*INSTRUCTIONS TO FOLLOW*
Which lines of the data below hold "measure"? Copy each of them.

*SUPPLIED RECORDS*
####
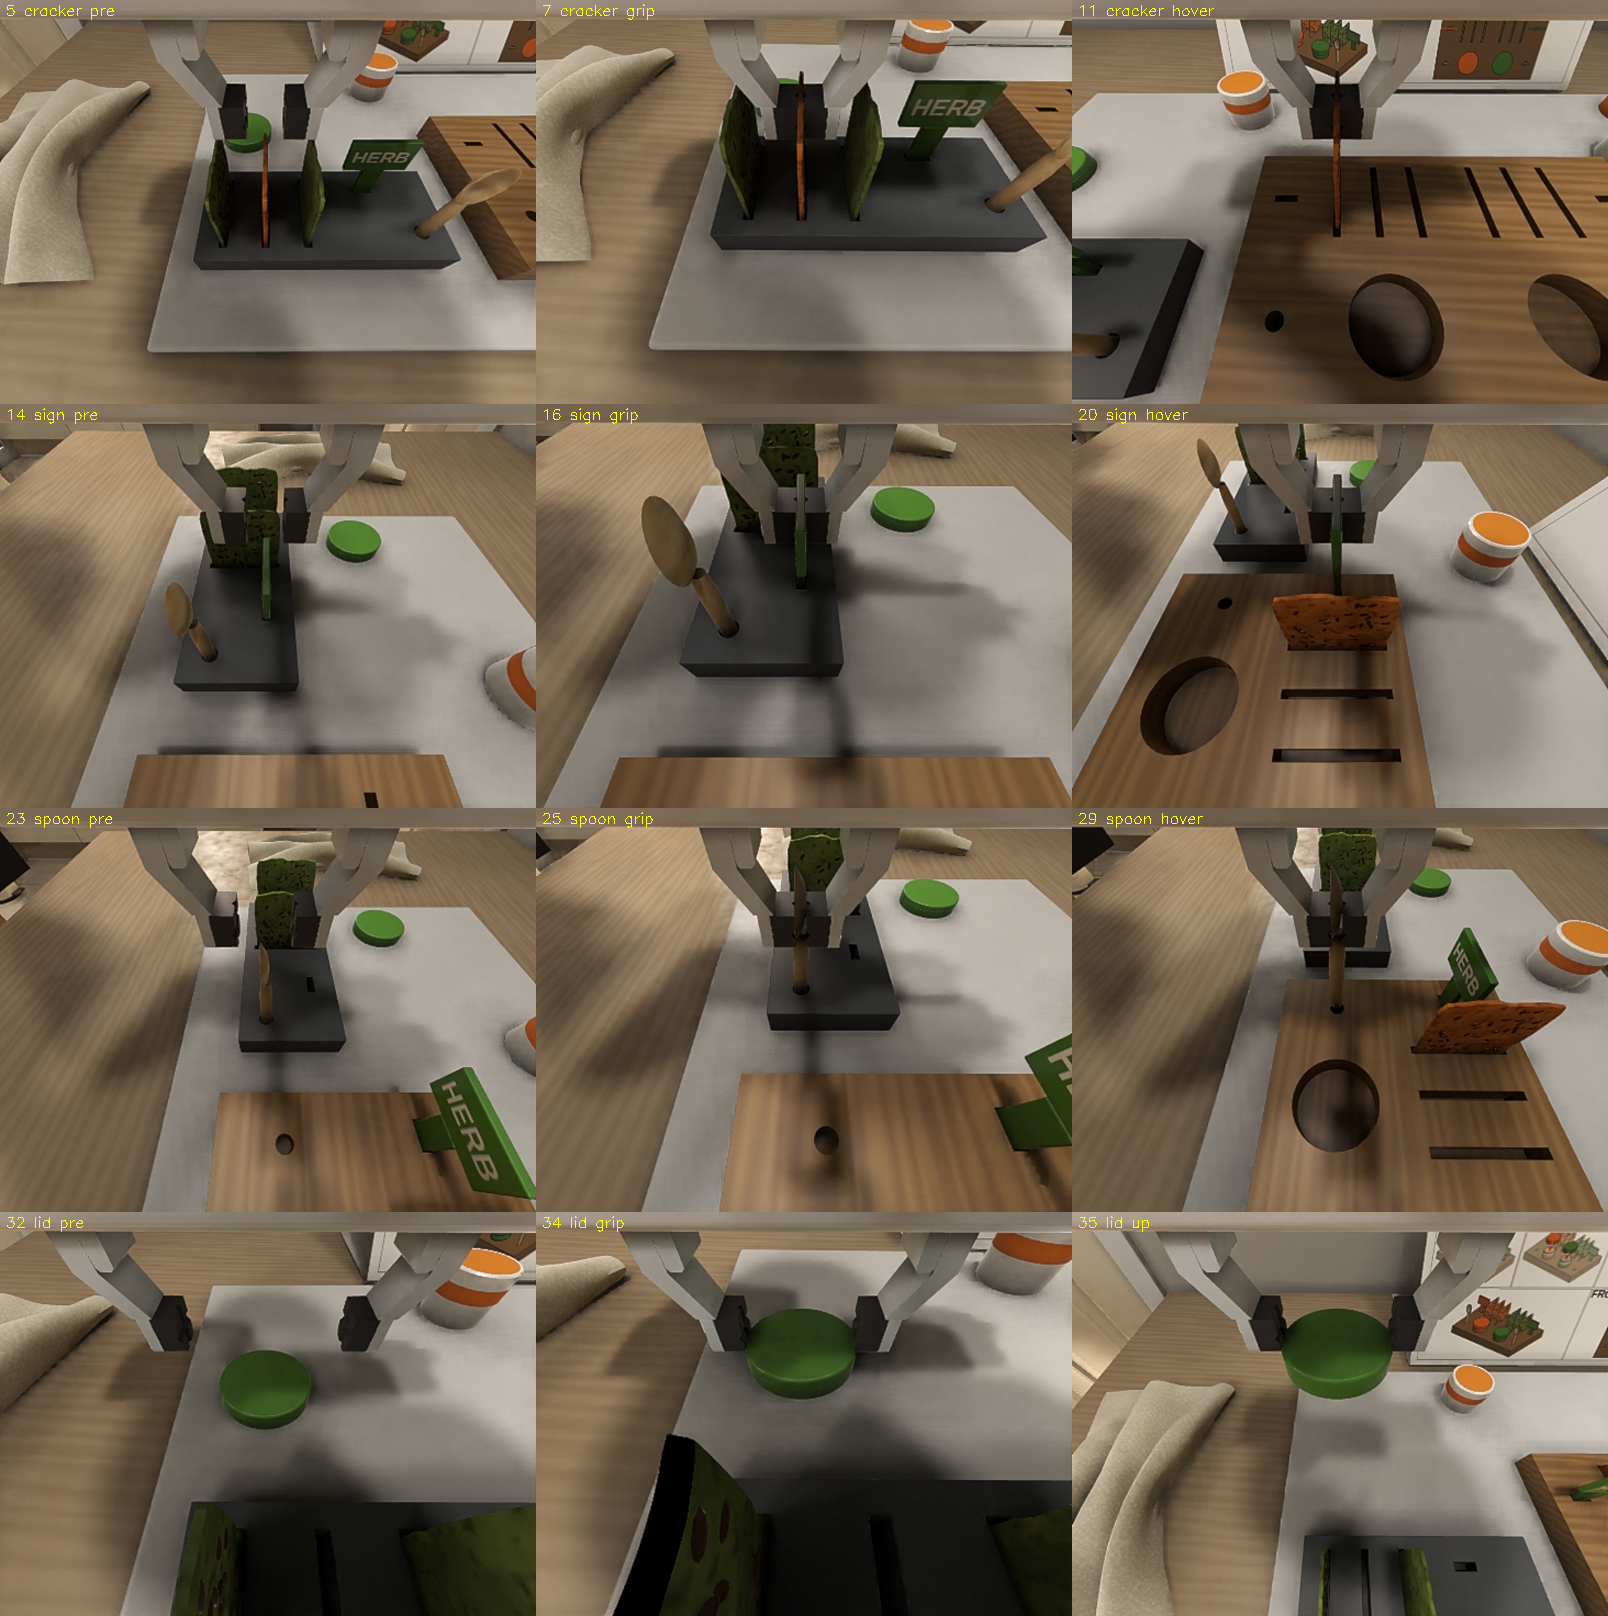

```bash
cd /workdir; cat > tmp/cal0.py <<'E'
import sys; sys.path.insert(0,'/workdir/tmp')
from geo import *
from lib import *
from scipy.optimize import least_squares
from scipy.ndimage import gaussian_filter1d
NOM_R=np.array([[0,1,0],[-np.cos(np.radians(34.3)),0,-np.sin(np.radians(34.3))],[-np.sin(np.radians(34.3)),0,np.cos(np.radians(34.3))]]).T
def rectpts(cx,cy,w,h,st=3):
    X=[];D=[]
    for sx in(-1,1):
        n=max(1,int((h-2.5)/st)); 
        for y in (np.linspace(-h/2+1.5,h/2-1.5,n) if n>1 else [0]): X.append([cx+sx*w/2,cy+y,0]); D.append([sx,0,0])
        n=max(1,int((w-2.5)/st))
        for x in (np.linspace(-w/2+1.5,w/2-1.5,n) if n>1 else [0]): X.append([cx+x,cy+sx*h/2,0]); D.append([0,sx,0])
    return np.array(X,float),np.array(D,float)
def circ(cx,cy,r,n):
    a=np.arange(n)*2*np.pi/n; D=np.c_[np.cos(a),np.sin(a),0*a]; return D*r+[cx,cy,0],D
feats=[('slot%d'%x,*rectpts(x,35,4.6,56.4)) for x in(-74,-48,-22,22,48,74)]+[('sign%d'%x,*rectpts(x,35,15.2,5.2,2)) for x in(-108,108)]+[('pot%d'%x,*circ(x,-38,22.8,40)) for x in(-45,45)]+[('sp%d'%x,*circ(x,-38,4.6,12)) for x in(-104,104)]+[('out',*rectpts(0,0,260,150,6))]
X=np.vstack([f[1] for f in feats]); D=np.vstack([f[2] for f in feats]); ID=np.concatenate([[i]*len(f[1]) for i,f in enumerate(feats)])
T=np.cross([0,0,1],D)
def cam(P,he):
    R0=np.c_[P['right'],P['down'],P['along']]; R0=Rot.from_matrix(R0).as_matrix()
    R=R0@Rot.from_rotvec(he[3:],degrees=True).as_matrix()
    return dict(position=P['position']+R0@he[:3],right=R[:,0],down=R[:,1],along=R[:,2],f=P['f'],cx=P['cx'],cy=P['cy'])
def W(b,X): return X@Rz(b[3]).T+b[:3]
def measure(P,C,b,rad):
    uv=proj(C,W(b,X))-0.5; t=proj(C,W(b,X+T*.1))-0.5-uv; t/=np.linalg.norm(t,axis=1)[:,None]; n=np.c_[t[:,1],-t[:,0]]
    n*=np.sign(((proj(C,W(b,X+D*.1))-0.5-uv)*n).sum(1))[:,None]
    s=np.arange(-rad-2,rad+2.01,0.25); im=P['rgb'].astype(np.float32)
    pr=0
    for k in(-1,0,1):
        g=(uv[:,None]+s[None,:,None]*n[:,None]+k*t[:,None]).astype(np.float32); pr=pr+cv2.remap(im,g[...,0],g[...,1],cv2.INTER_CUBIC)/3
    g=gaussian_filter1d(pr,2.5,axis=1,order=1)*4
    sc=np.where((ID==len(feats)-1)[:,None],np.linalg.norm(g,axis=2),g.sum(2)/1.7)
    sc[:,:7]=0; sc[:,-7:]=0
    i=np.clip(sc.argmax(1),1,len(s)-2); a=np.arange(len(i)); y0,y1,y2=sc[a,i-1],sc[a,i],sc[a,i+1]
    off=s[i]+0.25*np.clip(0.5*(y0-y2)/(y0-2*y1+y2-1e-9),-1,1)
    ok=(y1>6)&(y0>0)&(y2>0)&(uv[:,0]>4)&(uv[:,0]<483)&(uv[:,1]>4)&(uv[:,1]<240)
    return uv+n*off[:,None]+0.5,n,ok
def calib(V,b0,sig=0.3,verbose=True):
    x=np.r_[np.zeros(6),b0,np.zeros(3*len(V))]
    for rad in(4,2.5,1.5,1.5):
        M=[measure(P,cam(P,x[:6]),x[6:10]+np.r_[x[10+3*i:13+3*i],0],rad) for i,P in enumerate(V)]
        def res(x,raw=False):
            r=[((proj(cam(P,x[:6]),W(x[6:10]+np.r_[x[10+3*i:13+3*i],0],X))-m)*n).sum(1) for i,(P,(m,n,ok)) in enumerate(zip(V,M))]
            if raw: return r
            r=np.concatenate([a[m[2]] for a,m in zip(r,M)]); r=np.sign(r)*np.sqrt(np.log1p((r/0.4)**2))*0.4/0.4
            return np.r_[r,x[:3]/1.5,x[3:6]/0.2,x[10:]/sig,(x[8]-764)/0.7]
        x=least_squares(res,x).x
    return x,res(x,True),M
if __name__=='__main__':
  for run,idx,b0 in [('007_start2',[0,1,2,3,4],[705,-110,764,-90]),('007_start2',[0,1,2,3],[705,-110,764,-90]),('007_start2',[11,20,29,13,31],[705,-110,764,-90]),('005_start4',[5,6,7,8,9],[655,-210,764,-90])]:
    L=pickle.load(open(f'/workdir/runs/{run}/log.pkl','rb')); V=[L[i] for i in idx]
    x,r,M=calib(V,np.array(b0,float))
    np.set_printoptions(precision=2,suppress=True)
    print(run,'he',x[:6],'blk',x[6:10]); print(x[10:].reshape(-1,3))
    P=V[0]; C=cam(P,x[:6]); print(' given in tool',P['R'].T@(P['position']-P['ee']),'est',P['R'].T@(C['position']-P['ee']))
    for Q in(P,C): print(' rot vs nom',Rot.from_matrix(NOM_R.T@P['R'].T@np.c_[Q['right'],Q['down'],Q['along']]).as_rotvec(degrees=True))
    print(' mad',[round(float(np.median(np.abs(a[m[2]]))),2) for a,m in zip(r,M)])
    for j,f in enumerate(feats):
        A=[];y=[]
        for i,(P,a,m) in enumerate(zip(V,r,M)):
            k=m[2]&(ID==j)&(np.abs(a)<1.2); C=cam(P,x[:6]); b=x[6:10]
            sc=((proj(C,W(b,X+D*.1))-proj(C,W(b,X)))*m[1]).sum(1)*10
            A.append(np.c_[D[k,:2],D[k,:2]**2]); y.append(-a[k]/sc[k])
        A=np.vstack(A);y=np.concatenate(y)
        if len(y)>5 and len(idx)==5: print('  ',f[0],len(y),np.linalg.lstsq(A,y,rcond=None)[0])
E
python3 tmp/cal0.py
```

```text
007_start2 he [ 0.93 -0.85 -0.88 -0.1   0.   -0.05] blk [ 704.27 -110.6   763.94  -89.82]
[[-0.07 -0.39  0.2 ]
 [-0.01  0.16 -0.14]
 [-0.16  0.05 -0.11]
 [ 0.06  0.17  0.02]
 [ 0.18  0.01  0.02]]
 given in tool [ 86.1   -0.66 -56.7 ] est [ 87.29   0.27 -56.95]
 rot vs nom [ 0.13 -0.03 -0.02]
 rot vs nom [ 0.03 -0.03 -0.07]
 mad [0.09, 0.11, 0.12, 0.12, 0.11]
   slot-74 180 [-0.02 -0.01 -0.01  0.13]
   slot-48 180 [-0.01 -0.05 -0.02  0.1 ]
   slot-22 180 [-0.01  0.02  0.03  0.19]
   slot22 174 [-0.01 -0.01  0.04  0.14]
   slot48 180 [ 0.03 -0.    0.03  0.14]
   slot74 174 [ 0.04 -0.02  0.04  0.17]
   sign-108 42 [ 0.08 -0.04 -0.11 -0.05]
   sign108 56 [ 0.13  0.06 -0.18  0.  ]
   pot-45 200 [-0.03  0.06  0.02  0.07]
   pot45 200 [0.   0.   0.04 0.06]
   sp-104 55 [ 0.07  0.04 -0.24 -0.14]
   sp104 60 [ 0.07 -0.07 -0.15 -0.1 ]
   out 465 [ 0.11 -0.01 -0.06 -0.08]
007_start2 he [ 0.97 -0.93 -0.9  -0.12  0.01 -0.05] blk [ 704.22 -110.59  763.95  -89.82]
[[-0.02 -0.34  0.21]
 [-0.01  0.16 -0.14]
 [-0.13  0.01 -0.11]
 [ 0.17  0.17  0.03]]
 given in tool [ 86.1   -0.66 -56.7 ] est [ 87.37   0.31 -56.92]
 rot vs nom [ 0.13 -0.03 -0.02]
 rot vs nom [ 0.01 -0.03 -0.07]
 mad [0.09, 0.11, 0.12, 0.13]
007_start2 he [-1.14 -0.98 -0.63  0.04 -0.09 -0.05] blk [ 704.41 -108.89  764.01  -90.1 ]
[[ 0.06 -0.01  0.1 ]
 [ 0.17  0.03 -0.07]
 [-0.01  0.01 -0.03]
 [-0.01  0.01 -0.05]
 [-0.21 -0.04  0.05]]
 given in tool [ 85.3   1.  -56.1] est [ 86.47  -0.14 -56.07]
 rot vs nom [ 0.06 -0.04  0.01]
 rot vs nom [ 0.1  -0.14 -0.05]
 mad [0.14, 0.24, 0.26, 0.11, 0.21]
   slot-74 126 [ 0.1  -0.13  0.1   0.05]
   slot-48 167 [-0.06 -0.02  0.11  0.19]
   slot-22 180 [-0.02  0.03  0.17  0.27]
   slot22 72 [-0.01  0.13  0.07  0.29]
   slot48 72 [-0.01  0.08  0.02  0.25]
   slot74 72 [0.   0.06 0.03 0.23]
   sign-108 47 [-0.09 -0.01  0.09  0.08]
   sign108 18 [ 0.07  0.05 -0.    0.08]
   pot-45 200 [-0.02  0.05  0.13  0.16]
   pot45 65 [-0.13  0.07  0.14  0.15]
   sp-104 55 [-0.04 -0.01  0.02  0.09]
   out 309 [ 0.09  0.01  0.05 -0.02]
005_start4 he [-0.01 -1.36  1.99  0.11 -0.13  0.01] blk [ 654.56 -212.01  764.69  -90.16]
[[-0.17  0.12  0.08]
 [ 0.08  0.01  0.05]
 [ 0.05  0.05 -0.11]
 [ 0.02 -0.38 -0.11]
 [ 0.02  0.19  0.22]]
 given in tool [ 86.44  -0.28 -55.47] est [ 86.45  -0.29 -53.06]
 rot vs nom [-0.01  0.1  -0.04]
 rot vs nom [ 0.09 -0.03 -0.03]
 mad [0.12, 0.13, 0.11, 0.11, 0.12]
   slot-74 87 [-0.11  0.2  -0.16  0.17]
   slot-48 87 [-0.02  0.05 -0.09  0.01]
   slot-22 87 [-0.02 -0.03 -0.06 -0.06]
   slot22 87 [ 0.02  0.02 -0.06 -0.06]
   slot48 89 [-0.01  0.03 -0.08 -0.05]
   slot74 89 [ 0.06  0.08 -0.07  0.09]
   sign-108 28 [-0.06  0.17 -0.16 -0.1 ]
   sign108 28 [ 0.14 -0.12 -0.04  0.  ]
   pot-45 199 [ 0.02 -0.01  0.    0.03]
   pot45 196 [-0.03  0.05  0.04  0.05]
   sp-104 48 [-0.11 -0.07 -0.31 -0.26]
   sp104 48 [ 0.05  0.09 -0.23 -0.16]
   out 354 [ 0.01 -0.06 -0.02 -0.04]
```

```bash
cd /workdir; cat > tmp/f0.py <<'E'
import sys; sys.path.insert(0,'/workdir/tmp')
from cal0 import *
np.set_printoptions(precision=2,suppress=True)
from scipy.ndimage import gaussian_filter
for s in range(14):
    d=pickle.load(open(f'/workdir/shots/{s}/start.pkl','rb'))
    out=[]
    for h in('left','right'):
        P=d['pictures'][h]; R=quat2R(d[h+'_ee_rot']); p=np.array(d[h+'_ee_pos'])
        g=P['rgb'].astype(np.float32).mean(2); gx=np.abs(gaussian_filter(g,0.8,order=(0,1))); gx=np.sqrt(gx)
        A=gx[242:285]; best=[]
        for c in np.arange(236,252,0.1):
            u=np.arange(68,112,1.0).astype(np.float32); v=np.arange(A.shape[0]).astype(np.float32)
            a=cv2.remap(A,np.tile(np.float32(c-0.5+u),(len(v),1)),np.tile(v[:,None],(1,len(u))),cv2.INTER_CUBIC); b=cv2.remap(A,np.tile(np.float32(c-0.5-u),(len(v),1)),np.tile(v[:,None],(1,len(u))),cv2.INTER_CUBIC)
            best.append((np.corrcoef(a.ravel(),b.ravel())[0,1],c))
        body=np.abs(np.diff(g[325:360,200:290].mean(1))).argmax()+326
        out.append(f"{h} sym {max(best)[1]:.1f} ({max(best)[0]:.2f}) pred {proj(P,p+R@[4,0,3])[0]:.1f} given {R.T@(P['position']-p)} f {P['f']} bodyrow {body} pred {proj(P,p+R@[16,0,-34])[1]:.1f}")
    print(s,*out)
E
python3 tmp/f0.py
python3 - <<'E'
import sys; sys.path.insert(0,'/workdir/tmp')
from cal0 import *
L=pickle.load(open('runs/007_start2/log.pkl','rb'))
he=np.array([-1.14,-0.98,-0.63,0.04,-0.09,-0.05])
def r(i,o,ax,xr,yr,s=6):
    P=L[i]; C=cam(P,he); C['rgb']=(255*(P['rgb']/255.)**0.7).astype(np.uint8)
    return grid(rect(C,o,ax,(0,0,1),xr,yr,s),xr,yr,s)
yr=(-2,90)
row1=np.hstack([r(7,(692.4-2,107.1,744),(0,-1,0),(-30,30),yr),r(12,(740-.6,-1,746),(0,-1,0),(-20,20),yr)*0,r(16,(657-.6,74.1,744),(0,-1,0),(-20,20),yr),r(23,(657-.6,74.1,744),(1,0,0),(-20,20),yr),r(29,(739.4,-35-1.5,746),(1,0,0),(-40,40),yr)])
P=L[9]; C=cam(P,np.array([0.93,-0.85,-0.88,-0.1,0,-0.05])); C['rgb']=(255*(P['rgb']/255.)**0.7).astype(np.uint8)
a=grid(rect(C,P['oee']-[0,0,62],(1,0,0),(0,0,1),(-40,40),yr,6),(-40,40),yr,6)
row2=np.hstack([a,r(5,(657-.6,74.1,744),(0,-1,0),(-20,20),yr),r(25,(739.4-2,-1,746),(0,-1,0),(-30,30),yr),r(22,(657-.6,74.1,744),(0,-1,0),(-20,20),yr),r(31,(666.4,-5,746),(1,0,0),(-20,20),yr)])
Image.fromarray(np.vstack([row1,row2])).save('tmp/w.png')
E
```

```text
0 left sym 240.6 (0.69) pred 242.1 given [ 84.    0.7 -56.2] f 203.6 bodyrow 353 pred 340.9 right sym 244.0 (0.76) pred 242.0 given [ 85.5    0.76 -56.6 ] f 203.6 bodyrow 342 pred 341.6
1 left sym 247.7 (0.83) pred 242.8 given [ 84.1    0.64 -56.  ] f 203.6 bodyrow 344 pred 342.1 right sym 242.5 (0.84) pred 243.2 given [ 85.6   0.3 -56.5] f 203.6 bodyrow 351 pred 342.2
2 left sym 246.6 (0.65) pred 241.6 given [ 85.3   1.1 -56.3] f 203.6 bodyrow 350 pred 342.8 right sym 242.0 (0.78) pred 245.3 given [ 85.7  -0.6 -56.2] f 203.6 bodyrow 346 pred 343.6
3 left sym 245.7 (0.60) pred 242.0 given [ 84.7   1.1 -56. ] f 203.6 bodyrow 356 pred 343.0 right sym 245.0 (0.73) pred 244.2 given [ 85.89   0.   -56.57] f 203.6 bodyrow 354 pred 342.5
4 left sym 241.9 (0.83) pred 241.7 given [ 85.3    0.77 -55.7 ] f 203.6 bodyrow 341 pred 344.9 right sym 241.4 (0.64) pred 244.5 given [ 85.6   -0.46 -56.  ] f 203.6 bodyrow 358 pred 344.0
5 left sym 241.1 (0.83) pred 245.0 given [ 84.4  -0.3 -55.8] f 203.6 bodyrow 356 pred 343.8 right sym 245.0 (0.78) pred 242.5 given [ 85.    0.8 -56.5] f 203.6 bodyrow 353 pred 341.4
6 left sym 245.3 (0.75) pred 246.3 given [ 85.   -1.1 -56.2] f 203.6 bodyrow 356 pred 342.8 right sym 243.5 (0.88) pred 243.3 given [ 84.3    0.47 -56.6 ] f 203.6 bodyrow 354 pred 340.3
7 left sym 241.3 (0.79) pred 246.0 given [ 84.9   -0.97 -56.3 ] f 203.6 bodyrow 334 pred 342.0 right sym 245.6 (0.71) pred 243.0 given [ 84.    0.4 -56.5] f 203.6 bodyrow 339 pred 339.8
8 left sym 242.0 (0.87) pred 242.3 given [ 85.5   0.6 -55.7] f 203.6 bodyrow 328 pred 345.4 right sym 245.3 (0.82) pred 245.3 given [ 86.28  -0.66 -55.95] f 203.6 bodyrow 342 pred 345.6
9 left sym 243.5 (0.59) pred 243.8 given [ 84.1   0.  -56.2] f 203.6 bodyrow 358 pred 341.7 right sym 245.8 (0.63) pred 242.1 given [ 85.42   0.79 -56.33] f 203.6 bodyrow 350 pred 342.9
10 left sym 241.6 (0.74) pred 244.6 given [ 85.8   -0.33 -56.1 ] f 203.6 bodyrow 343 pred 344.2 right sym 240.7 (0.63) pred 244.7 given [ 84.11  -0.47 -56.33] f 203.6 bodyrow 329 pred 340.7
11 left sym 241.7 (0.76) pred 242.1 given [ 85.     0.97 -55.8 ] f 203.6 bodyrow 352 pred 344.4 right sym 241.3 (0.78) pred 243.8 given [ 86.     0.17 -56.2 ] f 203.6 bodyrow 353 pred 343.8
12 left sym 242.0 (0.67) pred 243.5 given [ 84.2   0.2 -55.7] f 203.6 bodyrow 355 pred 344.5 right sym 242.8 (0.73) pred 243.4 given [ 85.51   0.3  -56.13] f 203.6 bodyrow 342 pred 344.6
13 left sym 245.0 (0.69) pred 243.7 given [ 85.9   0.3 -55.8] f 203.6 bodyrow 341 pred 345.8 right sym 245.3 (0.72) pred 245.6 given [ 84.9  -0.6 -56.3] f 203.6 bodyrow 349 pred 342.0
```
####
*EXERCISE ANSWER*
def measure(P,C,b,rad):
        M=[measure(P,cam(P,x[:6]),x[6:10]+np.r_[x[10+3*i:13+3*i],0],rad) for i,P in enumerate(V)]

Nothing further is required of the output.